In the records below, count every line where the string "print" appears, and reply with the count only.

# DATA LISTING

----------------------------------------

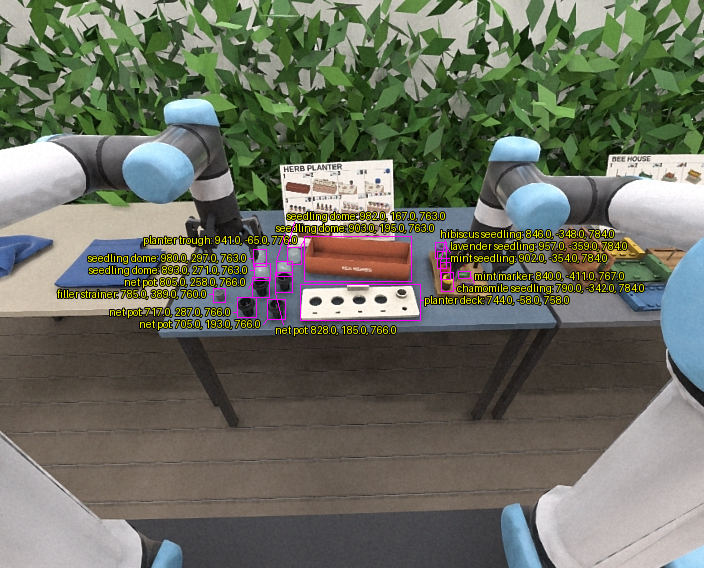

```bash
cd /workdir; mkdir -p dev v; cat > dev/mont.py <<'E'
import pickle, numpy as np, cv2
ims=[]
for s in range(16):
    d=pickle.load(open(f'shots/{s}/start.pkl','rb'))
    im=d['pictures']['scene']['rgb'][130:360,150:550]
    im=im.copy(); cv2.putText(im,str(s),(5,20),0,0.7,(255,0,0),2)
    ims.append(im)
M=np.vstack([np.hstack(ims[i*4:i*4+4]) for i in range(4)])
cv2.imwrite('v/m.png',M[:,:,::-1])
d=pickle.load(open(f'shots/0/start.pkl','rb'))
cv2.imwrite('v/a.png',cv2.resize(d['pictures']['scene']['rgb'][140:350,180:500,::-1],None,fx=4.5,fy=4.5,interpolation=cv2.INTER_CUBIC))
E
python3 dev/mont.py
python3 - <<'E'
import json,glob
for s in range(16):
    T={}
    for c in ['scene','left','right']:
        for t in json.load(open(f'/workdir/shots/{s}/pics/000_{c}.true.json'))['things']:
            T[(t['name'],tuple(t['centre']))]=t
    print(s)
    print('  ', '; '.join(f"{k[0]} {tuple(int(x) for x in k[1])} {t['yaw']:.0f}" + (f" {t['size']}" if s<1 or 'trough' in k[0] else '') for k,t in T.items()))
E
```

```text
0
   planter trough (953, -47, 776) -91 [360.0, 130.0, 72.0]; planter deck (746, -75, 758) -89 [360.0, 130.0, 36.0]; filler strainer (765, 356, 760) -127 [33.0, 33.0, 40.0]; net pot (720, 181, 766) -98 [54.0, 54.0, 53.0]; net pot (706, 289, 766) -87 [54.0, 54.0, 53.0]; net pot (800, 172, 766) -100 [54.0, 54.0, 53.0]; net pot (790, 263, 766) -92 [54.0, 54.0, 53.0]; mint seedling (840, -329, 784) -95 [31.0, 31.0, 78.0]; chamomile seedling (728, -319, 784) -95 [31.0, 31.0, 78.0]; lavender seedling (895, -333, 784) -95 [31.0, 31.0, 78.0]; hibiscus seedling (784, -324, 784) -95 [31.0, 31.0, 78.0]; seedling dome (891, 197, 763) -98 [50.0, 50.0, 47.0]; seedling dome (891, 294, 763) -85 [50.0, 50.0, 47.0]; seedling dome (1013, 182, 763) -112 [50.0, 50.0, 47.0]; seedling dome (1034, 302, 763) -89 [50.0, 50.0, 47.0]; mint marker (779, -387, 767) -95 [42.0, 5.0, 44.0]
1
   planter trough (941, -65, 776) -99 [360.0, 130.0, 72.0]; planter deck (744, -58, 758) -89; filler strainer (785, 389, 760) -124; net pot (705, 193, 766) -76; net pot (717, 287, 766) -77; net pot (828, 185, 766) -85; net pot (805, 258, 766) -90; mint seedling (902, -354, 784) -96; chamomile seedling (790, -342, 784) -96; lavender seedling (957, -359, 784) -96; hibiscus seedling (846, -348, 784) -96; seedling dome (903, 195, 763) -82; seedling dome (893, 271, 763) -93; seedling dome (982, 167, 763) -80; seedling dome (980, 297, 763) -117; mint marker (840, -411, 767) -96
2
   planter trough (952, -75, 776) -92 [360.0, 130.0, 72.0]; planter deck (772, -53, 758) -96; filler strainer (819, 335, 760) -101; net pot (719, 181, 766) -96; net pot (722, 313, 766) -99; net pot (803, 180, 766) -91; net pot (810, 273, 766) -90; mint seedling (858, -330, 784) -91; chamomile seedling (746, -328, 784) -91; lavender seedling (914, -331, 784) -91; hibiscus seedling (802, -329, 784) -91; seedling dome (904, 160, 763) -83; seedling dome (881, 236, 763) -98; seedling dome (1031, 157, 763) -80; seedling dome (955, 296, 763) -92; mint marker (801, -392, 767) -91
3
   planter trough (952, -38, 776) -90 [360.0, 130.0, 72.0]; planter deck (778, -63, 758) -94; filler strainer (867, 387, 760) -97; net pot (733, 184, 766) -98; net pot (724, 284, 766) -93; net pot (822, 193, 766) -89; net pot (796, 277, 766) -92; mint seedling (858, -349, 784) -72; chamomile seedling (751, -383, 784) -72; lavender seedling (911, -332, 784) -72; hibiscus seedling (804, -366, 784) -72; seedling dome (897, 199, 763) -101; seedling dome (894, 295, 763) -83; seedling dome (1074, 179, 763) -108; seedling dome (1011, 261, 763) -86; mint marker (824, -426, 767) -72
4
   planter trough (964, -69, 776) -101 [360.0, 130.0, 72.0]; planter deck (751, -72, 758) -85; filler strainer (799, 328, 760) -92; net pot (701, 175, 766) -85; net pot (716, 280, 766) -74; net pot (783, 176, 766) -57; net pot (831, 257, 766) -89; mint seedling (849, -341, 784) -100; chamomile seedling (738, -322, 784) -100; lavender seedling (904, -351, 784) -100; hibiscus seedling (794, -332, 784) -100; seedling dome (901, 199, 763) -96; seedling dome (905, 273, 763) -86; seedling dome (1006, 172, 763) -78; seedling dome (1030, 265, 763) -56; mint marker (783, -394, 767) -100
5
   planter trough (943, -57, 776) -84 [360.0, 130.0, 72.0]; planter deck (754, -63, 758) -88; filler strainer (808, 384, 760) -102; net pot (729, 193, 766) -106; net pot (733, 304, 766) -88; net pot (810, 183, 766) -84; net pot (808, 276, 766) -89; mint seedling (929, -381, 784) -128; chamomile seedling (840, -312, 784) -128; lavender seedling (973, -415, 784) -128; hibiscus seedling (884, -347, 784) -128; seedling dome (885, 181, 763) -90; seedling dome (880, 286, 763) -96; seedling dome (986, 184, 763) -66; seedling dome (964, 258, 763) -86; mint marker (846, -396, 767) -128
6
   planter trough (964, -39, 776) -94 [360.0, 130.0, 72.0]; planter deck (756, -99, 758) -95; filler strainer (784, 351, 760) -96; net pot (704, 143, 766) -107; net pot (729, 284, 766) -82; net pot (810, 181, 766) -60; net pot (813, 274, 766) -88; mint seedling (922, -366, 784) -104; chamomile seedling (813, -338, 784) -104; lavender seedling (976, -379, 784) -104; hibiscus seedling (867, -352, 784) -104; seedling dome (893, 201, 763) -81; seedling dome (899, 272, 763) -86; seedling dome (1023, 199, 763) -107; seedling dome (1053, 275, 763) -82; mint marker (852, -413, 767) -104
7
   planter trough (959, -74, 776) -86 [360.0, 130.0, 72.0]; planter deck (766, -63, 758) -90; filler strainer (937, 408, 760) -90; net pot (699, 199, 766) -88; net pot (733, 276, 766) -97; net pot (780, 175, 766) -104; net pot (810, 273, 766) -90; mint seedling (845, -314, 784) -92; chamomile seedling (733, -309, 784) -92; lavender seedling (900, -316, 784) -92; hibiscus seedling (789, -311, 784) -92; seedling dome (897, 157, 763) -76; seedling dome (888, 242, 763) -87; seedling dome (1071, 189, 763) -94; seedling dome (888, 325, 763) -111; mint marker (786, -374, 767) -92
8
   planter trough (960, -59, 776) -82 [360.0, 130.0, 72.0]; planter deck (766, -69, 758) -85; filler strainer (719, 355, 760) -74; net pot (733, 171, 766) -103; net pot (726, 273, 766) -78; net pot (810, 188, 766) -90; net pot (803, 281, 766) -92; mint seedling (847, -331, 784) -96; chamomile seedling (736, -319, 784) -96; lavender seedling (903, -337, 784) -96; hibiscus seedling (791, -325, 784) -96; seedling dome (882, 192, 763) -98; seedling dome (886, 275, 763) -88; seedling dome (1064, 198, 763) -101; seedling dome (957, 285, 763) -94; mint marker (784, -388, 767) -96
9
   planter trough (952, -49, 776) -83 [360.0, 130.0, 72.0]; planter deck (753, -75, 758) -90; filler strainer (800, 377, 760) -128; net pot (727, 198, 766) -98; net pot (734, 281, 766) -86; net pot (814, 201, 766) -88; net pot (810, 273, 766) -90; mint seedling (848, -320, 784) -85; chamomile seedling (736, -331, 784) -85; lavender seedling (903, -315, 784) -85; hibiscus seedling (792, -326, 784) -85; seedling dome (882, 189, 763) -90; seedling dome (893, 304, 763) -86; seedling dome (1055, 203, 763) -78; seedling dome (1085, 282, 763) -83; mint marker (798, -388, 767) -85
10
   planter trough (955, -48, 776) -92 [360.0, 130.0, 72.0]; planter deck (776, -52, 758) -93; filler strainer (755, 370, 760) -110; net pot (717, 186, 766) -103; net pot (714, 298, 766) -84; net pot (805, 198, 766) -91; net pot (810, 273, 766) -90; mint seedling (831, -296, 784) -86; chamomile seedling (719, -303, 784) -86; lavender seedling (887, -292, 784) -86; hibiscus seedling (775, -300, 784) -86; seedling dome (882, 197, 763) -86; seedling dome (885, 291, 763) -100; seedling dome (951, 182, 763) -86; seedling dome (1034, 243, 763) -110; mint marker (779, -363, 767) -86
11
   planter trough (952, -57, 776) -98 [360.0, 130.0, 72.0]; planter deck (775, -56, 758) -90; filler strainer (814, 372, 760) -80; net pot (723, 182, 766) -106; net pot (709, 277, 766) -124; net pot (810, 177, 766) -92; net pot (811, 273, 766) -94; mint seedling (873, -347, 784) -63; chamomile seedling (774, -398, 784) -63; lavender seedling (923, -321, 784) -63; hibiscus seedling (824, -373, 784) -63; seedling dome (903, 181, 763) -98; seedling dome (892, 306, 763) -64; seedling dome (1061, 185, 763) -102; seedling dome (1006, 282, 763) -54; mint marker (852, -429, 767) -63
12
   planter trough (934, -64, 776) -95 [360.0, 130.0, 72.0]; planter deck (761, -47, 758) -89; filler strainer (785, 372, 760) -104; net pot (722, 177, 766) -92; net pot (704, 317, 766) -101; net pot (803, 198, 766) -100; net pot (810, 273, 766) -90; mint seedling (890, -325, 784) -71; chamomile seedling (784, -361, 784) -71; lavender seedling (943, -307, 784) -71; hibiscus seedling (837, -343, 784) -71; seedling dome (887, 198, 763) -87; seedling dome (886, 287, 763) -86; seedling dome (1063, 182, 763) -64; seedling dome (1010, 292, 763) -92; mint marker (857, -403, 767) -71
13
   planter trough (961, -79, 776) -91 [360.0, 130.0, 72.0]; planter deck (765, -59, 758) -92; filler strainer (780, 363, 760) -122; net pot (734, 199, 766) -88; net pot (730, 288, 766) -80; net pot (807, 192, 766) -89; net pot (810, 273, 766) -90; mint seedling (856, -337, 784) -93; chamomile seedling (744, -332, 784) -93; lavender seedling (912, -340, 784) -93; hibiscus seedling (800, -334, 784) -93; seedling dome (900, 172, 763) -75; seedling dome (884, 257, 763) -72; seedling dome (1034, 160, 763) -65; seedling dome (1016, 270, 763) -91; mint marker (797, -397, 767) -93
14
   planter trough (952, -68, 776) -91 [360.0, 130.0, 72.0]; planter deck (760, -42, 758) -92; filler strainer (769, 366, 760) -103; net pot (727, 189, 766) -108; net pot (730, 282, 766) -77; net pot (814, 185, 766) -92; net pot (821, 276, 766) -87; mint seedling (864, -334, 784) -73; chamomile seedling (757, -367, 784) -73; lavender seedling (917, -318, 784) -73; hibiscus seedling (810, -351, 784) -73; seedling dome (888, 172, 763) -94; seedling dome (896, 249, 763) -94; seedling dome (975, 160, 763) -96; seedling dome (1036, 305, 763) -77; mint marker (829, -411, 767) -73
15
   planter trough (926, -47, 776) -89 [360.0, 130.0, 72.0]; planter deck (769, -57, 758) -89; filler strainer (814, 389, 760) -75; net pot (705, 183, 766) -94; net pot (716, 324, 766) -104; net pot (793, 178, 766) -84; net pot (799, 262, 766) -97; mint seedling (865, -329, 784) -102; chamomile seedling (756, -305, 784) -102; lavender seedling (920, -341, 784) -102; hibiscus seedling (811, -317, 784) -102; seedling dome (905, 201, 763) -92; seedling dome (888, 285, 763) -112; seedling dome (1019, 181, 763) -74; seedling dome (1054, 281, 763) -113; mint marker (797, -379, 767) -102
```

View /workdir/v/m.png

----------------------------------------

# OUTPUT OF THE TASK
2